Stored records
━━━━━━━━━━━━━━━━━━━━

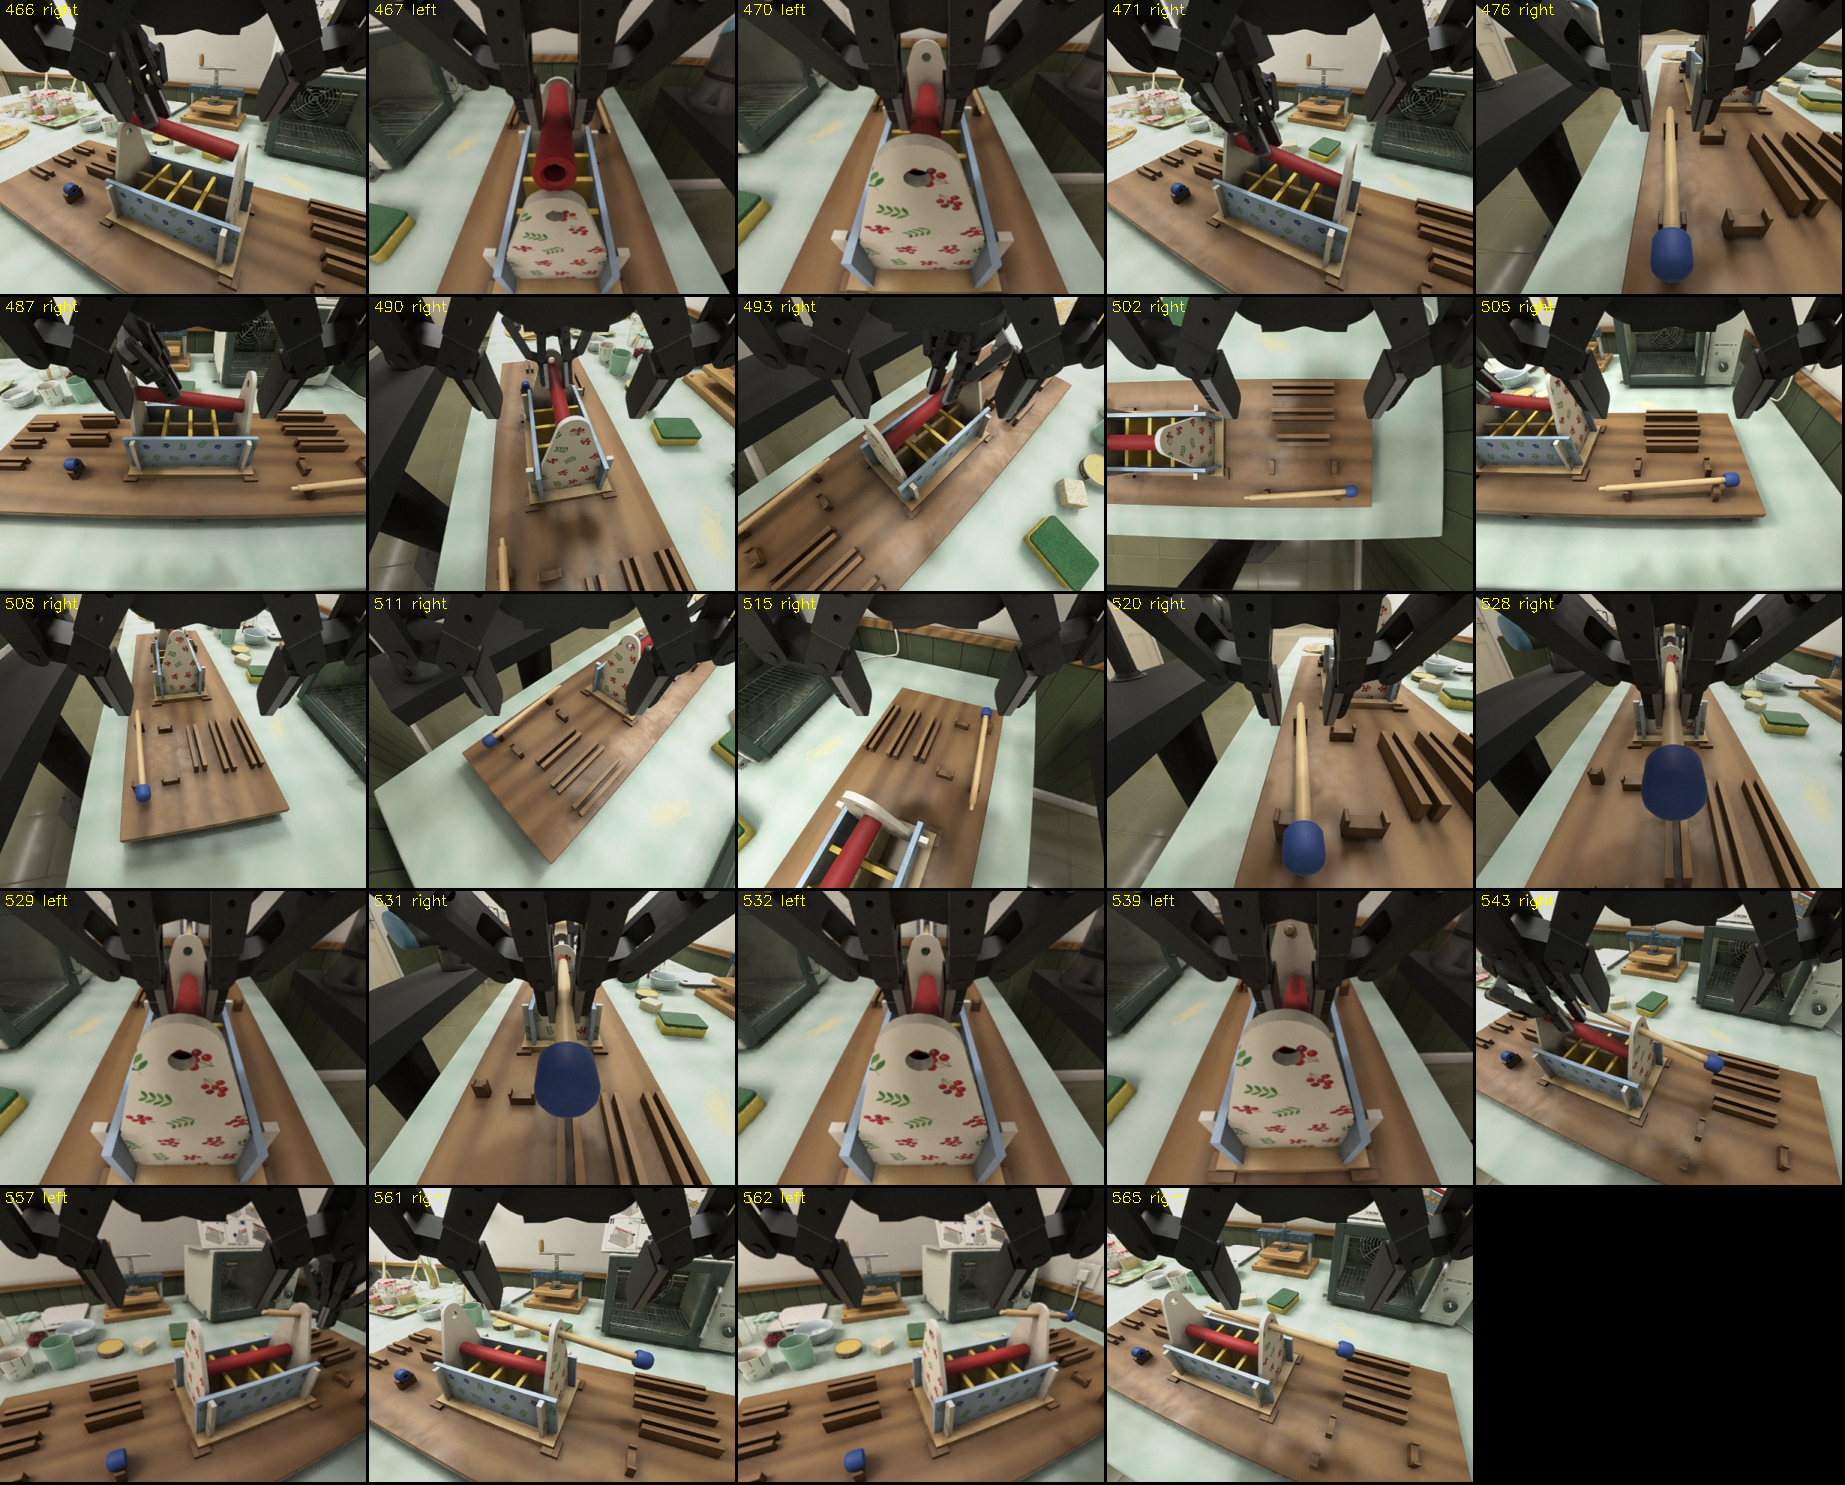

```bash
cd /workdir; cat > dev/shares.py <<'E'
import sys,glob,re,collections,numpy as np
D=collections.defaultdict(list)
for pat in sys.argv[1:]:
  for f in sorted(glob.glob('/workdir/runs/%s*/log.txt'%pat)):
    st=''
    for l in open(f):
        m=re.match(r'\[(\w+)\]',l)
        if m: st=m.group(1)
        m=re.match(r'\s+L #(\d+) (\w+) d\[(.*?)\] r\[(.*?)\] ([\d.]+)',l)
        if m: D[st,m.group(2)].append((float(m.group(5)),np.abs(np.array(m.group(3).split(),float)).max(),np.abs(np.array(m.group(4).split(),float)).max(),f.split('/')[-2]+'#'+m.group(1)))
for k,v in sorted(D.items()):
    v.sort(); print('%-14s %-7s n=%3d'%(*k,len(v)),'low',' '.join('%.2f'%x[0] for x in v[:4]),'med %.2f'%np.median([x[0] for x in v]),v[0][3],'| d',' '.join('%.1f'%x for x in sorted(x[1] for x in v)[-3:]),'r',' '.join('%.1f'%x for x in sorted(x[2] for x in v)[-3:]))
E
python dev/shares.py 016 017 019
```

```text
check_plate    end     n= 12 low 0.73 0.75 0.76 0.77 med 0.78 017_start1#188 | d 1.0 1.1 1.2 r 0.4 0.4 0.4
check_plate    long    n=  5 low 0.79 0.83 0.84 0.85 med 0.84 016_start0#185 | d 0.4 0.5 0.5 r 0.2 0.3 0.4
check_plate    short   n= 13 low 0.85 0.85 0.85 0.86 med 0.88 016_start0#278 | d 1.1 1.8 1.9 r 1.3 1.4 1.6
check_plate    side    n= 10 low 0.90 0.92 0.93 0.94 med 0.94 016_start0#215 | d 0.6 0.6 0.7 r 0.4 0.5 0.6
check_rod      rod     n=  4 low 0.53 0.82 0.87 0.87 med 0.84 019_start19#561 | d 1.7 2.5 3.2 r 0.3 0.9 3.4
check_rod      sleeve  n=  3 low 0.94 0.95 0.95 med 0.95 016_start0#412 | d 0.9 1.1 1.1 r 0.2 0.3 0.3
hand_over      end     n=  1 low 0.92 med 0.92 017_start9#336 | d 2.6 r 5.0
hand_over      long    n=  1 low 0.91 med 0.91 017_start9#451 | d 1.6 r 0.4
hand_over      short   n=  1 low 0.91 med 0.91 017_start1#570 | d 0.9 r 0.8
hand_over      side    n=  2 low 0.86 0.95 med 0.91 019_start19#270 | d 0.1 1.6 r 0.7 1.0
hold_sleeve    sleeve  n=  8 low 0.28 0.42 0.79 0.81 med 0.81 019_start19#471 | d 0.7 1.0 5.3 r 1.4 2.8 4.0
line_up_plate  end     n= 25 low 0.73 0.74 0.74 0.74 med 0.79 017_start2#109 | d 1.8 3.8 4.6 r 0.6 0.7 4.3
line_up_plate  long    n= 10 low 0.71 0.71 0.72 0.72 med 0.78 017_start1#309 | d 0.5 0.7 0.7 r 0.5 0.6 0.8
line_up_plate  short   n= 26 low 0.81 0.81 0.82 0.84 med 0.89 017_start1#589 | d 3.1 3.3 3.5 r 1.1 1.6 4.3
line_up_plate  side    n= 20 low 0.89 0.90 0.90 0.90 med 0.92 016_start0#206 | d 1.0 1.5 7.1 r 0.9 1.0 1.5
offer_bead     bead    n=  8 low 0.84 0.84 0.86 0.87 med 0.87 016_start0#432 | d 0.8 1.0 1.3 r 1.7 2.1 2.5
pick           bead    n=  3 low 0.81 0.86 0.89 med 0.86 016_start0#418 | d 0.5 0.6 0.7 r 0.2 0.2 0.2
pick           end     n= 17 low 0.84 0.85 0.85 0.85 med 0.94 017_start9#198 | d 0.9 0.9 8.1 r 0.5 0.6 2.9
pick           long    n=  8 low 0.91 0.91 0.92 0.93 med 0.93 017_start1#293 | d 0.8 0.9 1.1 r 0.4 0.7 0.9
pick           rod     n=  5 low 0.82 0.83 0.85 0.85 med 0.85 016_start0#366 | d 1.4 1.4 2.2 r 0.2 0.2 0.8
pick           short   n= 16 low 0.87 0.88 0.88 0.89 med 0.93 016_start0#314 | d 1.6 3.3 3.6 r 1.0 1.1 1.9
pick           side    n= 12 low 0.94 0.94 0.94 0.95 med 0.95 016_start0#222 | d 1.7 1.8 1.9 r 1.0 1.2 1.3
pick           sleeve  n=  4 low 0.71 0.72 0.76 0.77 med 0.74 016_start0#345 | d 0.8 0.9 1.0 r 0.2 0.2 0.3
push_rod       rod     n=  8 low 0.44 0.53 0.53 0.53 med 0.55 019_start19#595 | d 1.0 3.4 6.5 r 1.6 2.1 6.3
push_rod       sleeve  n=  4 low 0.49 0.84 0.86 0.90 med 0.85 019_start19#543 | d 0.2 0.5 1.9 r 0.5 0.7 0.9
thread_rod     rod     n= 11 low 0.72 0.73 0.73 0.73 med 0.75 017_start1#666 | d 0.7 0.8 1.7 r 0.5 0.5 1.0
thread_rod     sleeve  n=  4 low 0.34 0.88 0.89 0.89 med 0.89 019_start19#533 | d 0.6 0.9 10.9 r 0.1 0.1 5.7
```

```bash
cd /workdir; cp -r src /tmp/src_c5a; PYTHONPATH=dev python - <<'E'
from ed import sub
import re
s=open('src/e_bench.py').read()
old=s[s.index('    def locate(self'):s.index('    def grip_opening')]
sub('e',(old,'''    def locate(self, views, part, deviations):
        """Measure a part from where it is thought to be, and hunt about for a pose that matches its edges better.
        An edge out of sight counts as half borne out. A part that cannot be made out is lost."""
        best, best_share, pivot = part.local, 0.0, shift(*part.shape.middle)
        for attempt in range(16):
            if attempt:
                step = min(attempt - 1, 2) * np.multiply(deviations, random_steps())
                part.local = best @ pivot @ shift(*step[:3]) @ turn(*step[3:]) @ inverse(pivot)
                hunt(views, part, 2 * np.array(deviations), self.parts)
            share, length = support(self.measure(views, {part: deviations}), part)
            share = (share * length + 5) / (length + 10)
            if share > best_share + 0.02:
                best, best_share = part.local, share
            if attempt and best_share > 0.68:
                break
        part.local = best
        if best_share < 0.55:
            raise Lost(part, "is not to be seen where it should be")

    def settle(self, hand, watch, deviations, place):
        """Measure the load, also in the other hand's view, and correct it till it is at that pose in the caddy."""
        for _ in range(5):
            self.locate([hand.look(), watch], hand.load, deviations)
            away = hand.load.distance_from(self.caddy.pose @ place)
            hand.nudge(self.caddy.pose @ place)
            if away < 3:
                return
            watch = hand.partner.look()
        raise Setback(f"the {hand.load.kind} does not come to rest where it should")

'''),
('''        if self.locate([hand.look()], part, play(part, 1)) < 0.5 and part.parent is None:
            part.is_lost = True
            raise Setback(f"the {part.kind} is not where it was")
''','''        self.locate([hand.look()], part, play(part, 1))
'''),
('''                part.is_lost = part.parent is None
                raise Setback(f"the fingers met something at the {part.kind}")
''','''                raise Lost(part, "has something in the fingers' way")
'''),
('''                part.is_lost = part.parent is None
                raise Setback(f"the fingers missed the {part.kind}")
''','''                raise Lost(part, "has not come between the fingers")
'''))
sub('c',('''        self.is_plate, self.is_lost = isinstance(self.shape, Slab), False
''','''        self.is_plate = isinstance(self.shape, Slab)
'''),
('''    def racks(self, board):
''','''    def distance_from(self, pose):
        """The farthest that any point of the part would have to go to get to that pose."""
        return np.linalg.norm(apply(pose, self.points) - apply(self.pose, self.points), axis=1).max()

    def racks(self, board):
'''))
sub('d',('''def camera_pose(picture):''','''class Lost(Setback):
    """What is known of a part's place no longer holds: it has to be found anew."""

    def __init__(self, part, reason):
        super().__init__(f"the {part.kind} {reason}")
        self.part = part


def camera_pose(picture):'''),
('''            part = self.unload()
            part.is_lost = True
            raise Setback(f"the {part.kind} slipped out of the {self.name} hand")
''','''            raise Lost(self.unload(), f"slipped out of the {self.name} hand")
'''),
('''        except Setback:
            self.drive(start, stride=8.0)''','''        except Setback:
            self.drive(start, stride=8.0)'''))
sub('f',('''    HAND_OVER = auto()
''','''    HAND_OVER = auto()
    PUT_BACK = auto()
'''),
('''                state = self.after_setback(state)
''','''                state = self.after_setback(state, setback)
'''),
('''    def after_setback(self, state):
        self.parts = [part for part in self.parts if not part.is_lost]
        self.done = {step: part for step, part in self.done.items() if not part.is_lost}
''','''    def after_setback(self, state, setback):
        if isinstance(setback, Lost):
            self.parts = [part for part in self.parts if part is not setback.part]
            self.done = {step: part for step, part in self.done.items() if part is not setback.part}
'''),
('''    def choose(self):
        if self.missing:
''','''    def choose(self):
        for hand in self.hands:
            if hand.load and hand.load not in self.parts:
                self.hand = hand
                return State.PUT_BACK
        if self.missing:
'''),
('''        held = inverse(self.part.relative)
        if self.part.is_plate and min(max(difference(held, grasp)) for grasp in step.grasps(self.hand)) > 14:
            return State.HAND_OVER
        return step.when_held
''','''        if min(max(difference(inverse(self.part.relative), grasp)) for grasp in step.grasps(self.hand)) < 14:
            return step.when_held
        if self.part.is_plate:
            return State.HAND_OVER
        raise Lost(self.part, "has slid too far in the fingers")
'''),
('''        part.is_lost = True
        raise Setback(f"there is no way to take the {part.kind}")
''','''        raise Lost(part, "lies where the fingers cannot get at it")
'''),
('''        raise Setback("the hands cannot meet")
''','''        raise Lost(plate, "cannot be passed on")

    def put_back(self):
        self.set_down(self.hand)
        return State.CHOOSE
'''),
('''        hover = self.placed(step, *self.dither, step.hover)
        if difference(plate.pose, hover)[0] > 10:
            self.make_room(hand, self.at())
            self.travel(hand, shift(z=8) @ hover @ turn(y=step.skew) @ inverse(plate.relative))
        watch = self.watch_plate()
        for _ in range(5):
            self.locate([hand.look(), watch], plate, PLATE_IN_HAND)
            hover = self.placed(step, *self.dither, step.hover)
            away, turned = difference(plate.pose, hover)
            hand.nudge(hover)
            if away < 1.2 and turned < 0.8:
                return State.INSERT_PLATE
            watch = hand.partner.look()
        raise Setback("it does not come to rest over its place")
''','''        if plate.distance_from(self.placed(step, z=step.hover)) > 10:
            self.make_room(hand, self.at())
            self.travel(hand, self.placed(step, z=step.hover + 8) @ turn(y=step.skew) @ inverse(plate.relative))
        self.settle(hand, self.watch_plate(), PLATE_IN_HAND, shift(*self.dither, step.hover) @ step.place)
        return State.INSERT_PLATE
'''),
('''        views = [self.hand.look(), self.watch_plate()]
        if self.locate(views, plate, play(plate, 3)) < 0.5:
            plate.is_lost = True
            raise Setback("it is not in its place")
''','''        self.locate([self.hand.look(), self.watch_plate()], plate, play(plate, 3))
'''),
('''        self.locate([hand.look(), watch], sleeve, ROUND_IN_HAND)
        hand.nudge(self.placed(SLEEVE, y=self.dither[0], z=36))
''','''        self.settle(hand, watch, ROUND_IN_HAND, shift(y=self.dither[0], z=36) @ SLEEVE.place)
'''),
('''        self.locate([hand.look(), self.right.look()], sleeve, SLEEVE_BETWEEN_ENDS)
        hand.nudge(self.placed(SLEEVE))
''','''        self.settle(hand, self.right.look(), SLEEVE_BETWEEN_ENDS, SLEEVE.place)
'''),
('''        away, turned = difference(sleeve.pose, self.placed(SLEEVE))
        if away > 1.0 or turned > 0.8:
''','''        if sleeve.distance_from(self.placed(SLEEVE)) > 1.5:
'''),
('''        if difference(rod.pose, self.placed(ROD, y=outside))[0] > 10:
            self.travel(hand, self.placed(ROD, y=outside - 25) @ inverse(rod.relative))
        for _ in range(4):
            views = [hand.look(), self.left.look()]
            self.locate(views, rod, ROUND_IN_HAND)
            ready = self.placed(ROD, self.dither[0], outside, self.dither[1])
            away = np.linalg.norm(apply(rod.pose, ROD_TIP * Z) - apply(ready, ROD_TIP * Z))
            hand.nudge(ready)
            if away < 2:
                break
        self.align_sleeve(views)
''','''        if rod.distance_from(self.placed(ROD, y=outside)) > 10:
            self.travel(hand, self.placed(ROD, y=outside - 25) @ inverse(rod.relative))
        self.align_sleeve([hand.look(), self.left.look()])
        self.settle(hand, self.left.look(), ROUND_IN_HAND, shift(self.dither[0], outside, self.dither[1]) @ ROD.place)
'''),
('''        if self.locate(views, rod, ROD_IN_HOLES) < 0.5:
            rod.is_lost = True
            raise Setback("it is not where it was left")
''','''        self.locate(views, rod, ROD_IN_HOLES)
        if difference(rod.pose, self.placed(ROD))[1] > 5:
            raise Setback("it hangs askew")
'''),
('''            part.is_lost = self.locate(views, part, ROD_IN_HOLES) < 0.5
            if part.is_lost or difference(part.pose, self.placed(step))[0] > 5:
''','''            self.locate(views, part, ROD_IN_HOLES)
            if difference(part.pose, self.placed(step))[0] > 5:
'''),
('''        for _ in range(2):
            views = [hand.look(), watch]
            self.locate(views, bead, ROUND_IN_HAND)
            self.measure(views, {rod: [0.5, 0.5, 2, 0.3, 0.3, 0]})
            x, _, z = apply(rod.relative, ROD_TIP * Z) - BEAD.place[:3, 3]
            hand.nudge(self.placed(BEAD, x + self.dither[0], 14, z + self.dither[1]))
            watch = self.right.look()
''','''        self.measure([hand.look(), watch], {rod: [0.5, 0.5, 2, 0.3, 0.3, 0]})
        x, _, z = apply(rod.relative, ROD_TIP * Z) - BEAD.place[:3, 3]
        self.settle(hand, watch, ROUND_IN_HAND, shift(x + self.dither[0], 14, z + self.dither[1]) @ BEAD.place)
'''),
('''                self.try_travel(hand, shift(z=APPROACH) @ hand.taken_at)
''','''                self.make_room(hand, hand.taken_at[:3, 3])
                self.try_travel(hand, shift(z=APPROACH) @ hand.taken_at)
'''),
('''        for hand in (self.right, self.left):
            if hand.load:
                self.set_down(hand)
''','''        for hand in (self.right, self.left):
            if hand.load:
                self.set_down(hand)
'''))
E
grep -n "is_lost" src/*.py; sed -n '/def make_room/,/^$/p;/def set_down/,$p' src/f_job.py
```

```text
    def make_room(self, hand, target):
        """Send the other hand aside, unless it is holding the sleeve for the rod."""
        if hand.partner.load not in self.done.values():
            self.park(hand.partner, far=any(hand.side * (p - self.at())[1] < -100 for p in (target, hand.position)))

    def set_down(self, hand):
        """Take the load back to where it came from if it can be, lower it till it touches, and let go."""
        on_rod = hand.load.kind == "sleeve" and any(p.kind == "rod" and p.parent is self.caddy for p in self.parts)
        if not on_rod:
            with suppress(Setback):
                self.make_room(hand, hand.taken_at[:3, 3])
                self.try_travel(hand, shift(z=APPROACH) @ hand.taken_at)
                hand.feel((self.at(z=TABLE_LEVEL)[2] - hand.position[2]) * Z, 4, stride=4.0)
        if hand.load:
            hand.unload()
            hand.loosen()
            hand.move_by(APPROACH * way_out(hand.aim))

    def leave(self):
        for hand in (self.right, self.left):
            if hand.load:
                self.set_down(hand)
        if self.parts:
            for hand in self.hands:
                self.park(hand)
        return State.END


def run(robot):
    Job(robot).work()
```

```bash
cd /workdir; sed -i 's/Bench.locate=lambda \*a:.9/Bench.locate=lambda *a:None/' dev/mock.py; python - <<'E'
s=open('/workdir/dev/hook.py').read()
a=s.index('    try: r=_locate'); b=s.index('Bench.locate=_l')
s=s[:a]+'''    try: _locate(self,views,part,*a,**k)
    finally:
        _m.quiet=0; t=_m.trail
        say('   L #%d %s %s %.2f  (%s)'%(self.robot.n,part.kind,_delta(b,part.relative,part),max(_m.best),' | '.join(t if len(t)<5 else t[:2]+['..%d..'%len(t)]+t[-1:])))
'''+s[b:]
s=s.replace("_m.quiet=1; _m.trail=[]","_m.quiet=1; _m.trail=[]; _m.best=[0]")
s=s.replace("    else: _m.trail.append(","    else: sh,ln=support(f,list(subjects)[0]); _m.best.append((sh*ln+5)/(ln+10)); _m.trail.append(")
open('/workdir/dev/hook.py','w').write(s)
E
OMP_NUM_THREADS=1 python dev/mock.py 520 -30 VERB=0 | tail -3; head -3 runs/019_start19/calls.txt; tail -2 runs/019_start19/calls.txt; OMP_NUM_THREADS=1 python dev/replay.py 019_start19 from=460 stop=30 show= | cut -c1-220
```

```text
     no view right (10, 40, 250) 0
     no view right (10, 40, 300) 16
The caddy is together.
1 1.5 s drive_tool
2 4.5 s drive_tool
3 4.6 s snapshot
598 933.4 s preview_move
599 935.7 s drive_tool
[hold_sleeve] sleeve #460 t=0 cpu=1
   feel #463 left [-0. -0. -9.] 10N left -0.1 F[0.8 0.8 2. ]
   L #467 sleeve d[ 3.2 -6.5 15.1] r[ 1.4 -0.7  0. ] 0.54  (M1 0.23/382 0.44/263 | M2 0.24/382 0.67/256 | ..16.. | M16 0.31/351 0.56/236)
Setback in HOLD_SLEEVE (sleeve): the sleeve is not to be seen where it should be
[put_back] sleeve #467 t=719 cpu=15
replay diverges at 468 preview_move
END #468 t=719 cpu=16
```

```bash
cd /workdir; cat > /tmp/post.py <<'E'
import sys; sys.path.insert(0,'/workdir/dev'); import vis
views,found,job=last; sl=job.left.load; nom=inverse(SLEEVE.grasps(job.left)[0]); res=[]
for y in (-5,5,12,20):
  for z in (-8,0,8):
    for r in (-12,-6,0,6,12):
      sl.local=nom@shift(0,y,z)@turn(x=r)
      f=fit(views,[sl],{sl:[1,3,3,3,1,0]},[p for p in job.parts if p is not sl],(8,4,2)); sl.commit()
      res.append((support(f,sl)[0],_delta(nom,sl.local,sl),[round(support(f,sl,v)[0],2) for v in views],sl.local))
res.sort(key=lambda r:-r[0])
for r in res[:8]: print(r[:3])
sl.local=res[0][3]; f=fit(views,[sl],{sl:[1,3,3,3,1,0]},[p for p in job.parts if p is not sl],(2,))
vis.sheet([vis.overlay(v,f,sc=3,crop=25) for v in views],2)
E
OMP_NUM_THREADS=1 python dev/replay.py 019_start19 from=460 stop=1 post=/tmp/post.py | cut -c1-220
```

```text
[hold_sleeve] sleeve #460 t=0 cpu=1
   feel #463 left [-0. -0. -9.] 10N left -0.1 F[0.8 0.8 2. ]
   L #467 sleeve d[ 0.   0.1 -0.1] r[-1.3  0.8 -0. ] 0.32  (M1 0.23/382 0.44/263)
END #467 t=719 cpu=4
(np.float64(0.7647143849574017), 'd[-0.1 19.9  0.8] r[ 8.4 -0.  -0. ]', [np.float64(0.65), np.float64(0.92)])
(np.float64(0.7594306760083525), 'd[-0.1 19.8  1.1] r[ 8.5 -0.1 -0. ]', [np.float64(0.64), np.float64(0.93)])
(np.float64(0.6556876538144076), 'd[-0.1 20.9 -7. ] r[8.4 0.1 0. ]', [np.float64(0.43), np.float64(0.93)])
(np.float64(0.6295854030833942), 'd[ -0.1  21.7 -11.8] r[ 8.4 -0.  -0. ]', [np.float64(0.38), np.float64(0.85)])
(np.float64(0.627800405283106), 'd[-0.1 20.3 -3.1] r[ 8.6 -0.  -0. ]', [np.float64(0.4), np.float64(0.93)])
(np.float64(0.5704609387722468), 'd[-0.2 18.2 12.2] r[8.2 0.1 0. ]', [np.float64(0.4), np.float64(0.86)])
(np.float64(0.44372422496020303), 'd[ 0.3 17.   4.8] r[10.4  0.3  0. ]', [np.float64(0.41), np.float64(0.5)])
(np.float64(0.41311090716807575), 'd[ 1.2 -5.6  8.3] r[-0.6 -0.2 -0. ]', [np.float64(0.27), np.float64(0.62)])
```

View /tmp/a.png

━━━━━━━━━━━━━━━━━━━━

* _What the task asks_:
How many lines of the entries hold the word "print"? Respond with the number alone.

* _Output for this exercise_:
2